Hat ein 44-Jähriger seine Freundin misshandelt und später sogar vergewaltigt? Dieser Frage muss die Kriminalkammer des Bezirksgerichts in Luxemburg derzeit nachgehen – zum zweiten Mal.
Von Carlo Kass
Ein Mann, der im März dieses Jahres wegen Vergewaltigung und Körperverletzung zu neun Jahren Gefängnis verurteilt worden ist, hat gegen das Urteil Berufung eingelegt. Darum ist es jetzt Sache der Kriminalkammer, nochmals aufzurollen, was sich vor vielen Jahren und über Jahre hinweg ereignet haben soll.
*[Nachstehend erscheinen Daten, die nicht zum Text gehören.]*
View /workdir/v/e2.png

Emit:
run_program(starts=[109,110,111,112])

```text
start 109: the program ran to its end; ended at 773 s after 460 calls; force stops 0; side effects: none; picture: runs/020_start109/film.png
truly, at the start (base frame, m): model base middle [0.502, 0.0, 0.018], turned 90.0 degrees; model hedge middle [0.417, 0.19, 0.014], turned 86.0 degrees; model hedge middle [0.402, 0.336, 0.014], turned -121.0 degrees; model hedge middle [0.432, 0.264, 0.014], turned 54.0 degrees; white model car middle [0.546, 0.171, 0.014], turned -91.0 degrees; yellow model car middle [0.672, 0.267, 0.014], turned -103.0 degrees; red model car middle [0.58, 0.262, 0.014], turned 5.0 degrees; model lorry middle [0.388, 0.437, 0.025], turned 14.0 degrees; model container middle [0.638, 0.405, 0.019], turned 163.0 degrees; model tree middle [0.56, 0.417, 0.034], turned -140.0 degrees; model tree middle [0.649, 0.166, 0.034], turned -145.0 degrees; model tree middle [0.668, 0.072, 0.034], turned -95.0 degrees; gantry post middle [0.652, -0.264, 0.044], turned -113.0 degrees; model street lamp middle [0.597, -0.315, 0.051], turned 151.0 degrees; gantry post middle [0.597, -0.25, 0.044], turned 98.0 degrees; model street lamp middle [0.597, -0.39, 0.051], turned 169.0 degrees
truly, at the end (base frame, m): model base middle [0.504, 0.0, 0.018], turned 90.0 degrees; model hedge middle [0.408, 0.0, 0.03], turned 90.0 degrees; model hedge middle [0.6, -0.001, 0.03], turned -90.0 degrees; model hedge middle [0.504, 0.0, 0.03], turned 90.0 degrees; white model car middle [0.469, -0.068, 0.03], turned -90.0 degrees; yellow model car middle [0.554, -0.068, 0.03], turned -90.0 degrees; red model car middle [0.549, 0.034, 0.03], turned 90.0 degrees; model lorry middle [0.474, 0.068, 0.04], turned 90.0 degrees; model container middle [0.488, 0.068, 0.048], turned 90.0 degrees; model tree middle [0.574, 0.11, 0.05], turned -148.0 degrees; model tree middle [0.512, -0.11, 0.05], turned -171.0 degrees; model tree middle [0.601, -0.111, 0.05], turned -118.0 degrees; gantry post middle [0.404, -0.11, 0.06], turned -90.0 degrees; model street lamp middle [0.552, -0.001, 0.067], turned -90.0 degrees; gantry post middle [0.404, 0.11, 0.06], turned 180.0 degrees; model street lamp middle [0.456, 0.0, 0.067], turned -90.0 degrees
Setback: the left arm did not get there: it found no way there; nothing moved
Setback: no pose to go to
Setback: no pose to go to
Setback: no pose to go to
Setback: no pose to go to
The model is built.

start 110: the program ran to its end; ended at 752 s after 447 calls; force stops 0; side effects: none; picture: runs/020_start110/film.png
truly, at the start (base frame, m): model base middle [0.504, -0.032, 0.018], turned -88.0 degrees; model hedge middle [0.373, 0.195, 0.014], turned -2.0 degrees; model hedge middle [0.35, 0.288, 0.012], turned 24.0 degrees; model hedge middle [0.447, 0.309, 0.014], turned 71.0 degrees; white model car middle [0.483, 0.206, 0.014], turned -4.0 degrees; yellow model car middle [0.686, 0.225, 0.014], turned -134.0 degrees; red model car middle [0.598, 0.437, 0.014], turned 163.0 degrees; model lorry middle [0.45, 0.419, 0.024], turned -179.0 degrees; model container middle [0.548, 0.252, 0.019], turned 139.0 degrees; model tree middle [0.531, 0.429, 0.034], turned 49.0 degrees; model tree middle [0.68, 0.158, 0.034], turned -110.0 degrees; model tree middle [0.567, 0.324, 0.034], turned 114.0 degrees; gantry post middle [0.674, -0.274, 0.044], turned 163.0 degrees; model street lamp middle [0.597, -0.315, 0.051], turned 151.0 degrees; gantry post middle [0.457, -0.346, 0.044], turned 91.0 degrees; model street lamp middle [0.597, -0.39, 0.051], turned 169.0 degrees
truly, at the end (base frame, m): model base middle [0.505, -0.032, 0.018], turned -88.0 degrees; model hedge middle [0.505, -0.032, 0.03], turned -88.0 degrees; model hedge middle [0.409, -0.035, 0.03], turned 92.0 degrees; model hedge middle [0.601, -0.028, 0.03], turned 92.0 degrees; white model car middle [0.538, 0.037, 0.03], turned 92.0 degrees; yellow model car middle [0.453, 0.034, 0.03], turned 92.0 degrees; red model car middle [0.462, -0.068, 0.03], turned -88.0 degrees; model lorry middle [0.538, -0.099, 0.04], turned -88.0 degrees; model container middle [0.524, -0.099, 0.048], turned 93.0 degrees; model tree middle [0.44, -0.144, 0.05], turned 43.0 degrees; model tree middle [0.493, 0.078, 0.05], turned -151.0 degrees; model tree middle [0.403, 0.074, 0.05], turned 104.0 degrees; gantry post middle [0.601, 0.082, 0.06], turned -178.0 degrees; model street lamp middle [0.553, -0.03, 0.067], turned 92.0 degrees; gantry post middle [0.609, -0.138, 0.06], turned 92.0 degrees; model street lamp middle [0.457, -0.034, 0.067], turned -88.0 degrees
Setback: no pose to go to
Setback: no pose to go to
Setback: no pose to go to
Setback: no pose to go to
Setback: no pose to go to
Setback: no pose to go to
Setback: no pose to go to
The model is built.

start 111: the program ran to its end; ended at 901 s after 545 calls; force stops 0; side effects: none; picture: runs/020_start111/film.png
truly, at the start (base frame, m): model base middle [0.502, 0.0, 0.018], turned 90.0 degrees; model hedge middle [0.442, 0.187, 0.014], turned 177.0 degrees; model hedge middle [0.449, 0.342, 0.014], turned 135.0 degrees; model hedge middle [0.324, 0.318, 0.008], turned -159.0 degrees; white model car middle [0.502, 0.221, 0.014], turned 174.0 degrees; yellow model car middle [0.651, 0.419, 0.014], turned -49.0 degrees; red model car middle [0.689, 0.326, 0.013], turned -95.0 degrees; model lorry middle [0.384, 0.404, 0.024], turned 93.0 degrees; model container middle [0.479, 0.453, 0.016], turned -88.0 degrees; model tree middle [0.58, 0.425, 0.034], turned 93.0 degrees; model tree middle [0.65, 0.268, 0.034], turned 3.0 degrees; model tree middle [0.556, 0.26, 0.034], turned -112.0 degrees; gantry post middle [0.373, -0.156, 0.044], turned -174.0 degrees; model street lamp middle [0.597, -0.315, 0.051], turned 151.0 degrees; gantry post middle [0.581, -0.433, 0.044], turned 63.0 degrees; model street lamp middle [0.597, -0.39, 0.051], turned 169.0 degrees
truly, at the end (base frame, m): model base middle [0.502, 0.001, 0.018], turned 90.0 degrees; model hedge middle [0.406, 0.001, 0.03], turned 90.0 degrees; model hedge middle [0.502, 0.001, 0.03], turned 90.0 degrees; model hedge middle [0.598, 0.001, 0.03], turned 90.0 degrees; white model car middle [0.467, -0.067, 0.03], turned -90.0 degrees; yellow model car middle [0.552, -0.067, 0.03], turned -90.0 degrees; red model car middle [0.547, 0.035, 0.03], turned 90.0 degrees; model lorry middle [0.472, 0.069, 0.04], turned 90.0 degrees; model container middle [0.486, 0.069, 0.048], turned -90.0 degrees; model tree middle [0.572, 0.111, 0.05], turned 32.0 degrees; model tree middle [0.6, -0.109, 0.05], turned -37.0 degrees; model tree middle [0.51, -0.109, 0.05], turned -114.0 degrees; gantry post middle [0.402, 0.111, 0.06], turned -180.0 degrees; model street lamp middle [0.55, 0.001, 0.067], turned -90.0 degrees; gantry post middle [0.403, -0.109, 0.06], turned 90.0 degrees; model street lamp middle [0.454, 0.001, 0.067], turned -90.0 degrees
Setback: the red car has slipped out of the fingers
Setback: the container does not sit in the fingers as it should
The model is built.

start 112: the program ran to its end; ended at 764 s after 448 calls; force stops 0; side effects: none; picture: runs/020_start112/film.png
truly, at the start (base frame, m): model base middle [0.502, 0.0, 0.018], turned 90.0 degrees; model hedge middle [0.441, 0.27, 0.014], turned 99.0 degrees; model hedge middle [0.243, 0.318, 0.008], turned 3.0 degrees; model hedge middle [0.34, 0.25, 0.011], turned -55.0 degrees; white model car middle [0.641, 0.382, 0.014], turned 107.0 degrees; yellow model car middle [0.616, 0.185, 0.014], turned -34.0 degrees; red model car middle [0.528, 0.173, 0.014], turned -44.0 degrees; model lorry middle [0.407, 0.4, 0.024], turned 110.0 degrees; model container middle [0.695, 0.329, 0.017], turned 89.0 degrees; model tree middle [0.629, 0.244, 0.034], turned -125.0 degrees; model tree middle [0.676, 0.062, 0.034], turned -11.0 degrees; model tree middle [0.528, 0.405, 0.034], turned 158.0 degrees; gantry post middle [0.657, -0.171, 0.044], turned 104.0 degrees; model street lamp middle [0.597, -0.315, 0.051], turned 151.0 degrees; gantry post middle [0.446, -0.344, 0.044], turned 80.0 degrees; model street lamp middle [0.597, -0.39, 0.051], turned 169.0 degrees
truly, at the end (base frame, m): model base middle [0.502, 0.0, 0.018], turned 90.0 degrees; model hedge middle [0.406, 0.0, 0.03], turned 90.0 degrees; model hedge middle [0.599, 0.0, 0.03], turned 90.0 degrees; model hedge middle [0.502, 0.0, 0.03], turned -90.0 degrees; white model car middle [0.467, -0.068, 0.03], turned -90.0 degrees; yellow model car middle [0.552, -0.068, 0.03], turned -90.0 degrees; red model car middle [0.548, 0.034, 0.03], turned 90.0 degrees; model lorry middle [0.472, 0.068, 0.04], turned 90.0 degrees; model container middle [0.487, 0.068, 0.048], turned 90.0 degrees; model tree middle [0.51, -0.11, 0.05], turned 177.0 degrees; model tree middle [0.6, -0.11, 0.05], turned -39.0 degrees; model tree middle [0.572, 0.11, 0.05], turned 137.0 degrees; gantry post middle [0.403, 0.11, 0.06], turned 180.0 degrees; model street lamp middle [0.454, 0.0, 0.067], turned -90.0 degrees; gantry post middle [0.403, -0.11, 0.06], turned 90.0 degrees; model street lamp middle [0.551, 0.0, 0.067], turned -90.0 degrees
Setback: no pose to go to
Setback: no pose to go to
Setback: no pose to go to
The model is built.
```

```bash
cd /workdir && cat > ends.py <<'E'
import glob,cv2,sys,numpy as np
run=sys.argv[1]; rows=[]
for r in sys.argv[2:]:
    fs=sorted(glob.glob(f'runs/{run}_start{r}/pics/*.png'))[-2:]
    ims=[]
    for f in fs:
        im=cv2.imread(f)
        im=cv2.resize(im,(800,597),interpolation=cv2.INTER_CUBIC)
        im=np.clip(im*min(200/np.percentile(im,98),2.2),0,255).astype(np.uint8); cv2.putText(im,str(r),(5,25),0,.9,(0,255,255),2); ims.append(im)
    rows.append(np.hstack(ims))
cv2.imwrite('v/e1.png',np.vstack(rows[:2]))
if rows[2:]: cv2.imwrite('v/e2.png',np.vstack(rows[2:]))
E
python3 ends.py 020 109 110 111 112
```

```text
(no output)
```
So wird dem Angeklagten vorgeworfen, 2011 seine Freundin misshandelt zu haben – im vollen Bewusstsein, dass sie von ihm schwanger ist. Dabei soll er sie zuerst mit den Fäusten und kurze Zeit später mit einem Stock und einem Lineal traktiert haben, heißt es in der Anklageschrift. Angezeigt hat die Frau ihn schließlich im Juni 2013 – nachdem es zu einer Vergewaltigung gekommen sein soll. Der Mann, der in seiner Heimat bereits wegen Vergewaltigung zu vier Jahren Gefängnis verurteilt worden war, weist die Vorwürfe weit von sich: Es habe nie Gewalt gegeben in seiner Familie. Das mutmaßliche Opfer, das ohne Anwalt erschienen war, hielt allerdings an seiner Darstellung der Geschehnisse fest – und an dem geforderten und in erster Instanz zugesprochenen Schadenersatz in Höhe von 7.000 Euro.
Anwalt: Urteil fußt auf subjektiven Zeugenaussagen
Der Anwalt des Angeklagten, Me Frank Rollinger, bezeichnete die Anklage als „dünn“ und stellte sich voll hinter seinen Mandanten: Das Urteil der ersten Instanz fuße ganz auf subjektiven Zeugenaussagen, die die Richter allerdings als objektiv angenommen hätten. Um deren Glaubwürdigkeit zu erschüttern, ging er zunächst auf darin vorhandene Widersprüche und Irrtümer ein. Weiter führte der Anwalt in erster Instanz gemachte Aussagen der Kinder an, die nicht ausreichend gewürdigt worden seien: So sei zwar von verbalem Streit um Geld die Rede gewesen, es habe aber nie physische Gewalt gegeben. Außerdem, so der Anwalt, habe die Frau den Angeklagten unter Druck gesetzt, sie zu heiraten, um so ihre Situation in Luxemburg endlich zu legalisieren.
Rollinger unterstellte den Ermittlern außerdem Verfolgungseifer, etwa bei der Auswertung von Verbindungsdaten: Da gebe es viele Unklarheiten, etwa wer welches Handy benutzt hat, oder was den Zeitrahmen von Verbindungen zwischen dem Angeklagten und seiner Freundin anbelangt.
Reise nach Brüssel
Fragwürdig sei auch noch die Tatsache, dass das mutmaßliche Opfer nach der vorgeworfenen Tat trotzdem mit dem Angeklagten nach Brüssel gefahren ist – um in der dortigen serbischen Botschaft ihre Situation zu klären. Anwalt Rollinger fordert schließlich den Freispruch des Angeklagten.
Die Staatsanwaltschaft forderte dagegen die vollumfängliche Bestätigung des Urteils aus erster Instanz. Es gebe keinen Grund, an den Aussagen des mutmaßlichen Opfers zu zweifeln: In Fällen von häuslicher Gewalt stehe regelmäßig Aussage gegen Aussage. Im vorliegenden Fall seien die Angaben der Frau vom Anfang bis zum Ende kohärent und nie widersprüchlich gewesen.
Bei der anschließenden Befragung des mutmaßlichen Opfers zu Telefondaten, die eine Verbindung mit dem Angeklagten nach dessen Verweis aus dem Haus belegen, verstrickte sich die Frau jedoch in massive Widersprüche.
Das fünfköpfige Berufungsgericht muss seine Interpretation des Vorgetragenen nun in ein Urteil gießen, das am 15. Januar 2019 gesprochen werden soll.